La promotion éventuelle du Mont en Challenge League fait d’ores et déjà beaucoup parler d’elle, alors que le deuxième tour n’a même pas commencé. Serge Duperret est bien obligé d’y penser: son club est leader à la trêve, même s’il a perdu trois points sur tapis vert. Avant d’accueillir Kriens le 1er mars pour un match en retard, les Montains comptent trois points d’avance sur le deuxième. S’il faudra gagner la promotion sur le terrain, la bataille devra également se jouer en coulisses. Là aussi, il faudra trouver des solutions.

Le Châtaignier et La Pontaise? Impossible

« Nous avons jusqu’au 22 février pour déposer notre demande de licence pour la Challenge League », explique le président du Mont, bien décidé à retrouver la deuxième division du football suisse. Mais un point est plus épineux que d’autres: celui du stade. Très attaché au Châtaignier, Serge Duperret avait envie d’y rester. « Mais ce n’est même pas envisageable. Il faut 2,5 millions de francs pour le mettre aux normes. Irréalisable, impossible », explique l’homme fort du FC Le Mont. Lors de la saison 2009-2010, la seule de son histoire en Challenge League pour l’instant, Le Mont avait joué à quelques centaines de mètres de là, à La Pontaise. Un déménagement qui n’avait laissé de souvenir impérissable à personne. Le club ne se sentait pas à la maison, et la Ville de Lausanne n’y trouvait aucun avantage, pour ne pas dire qu’elle n’y voyait que des inconvénients. « On a refait une demande pour la saison prochaine, en cas d’accession, mais on nous a répondu poliment que les terrains seraient sur-occupés si l’on venait à La Pontaise », continue Serge Duperret. Et il y a un risque, quand même, que le LS et Le Mont évoluent dans la même ligue l’an prochain. Ce ne sera pas dans le même stade, c’est désormais une certitude.

« On ferait revivre ce stade »

Exeunt donc Le Châtaignier et La Pontaise. Il ne reste donc plus que peu de solutions. « En fait, c’est simple, il y en a deux. Nyon et Baulmes », détaille Duperret. Et sa solution privilégiée? « Nyon, je n’y pense pas, on ne va même pas essayer. On discute avec Baulmes, pour plusieurs raisons. La première, c’est que ce stade doit revivre! Il est aux normes de la Challenge League, et la meilleure qui y joue est en 2e ligue. C’est dommage, même si on ne va pas refaire l’histoire. On serait bien là-bas, on ferait repartir le foot dans cette commune et cette région. Et moi qui suis un enfant d’Yverdon, j’ai des attaches affectives avec le Nord vaudois. » Yverdon, justement, y a-t-il pensé? « Oui, mais le stade n’est plus aux normes de la Challenge League. » Le Stade Sous-Ville de Baulmes semble donc être l’option prioritaire.
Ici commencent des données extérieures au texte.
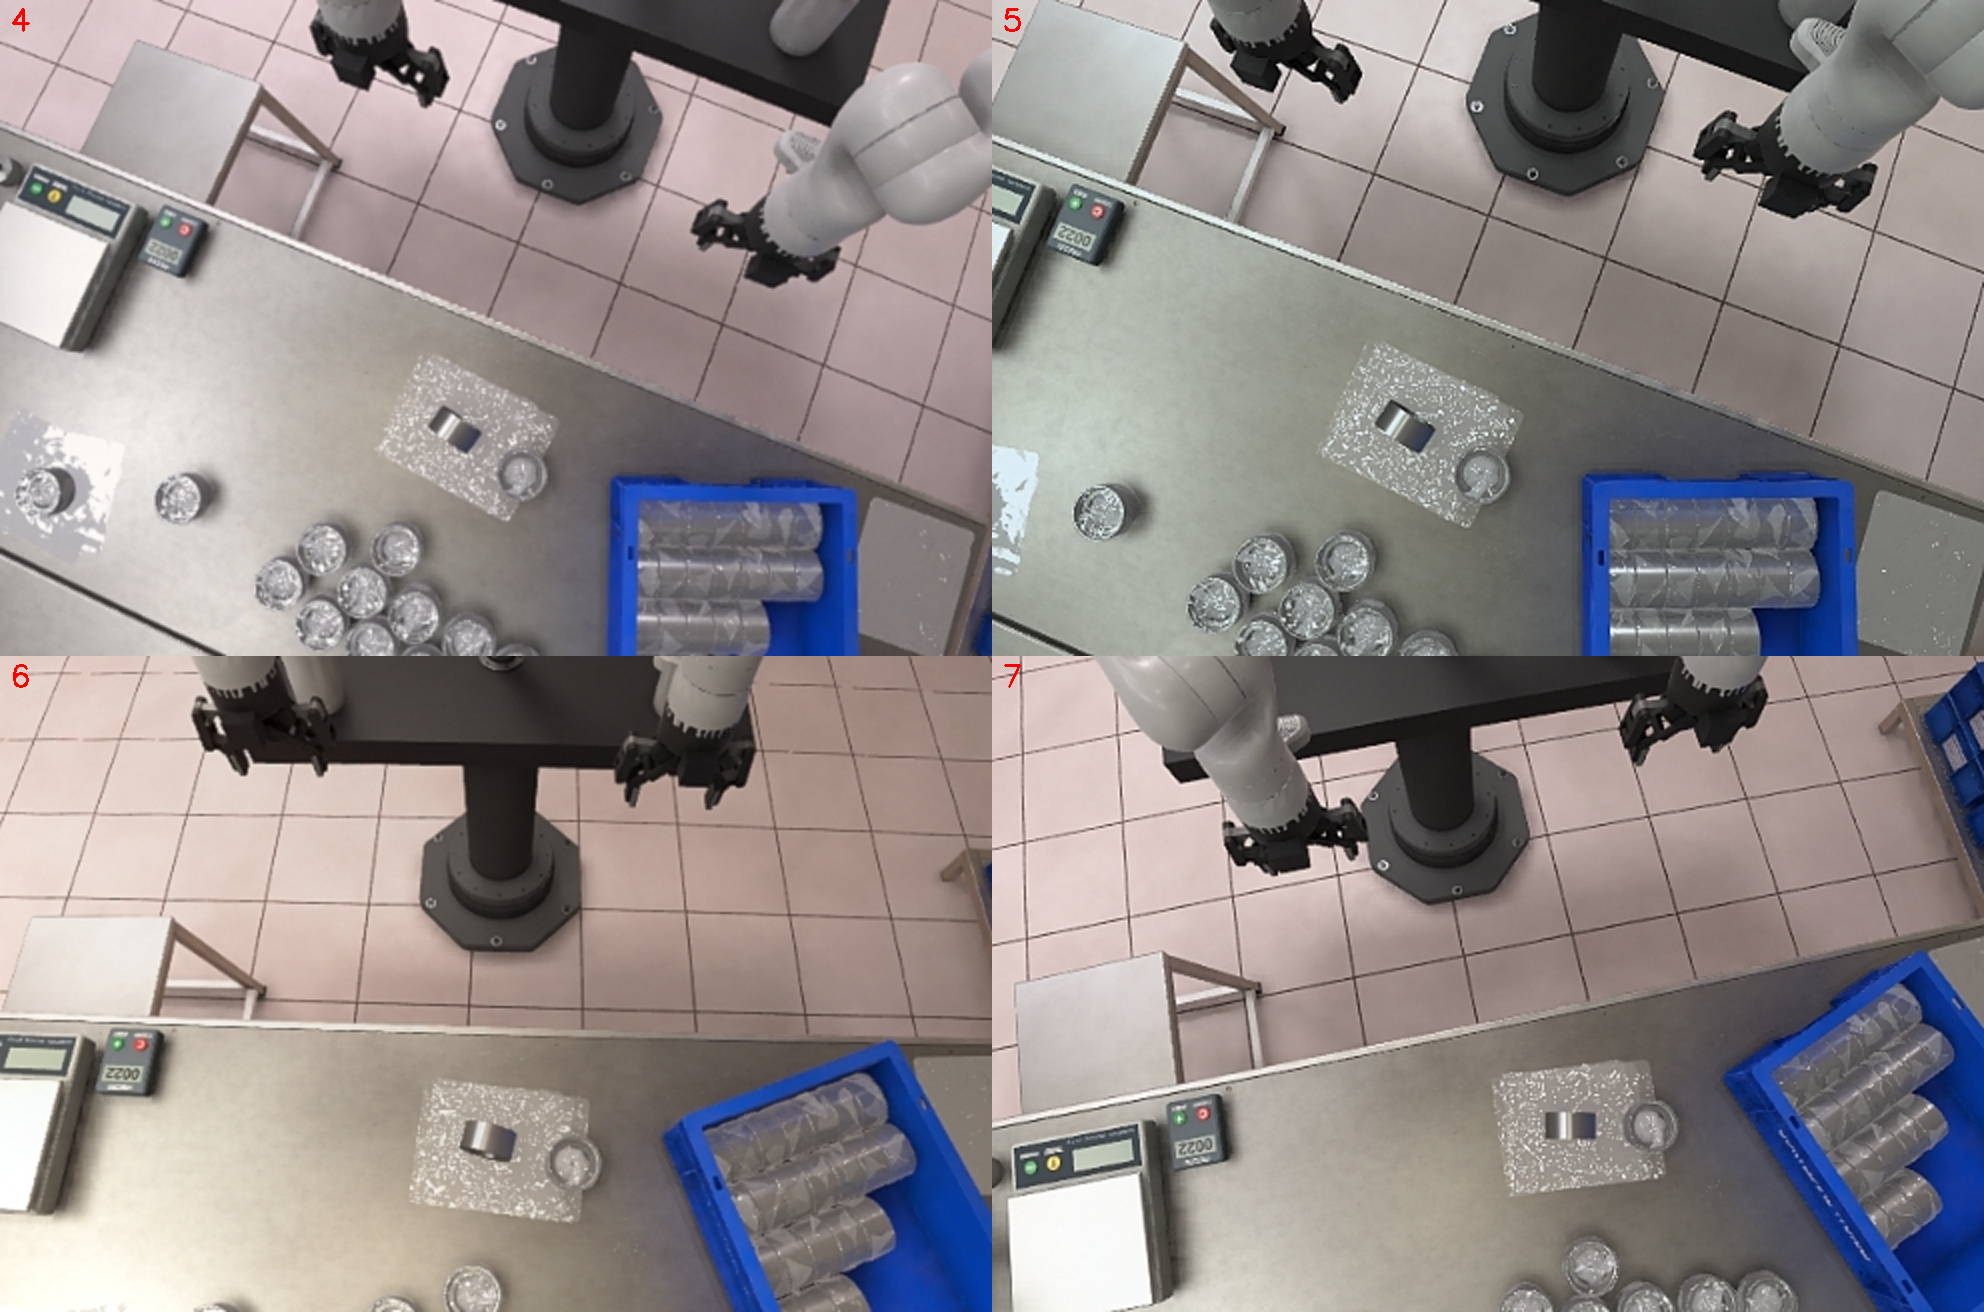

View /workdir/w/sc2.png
Baulmes en hiver, c’est compliqué

Du côté du Nord-vaudois, Julien Cuérel a confirmé l’existence de contacts. Le syndic de la Commune et président du club ne voit pas d’un mauvais oeil l’arrivée des Montains, mais tempère: « Oui, ce serait bien de faire revivre ce stade à ce niveau, et on étudie la proposition. Nous allons aborder le sujet lors de notre séance de Municipalité cette semaine. Le Mont est coincé, on le sait. » Alors, accord en vue? « Je ne peux pas vous dire oui aujourd’hui. Il y a un paramètre important à prendre en compte, c’est l’état du terrain. A Baulmes, il est compliqué de pouvoir jouer d’octobre à mars, même si cette année, ça va. Pour la 2e ligue et la 4e ligue, pas de souci. Mais pour la Challenge League, c’est plus compliqué. Si Le Mont veut venir et prolonger les discussions, il doit s’engager à prendre à sa charge les frais de remise en état du terrain. On va sans doute demander une location pour le stade, pour l’électricité et l’utilisation générale, et on va devoir trouver un arrangement pour la buvette. Mais ce ne sont pas ces montants-là qui vont bloquer la transaction, à mon avis. »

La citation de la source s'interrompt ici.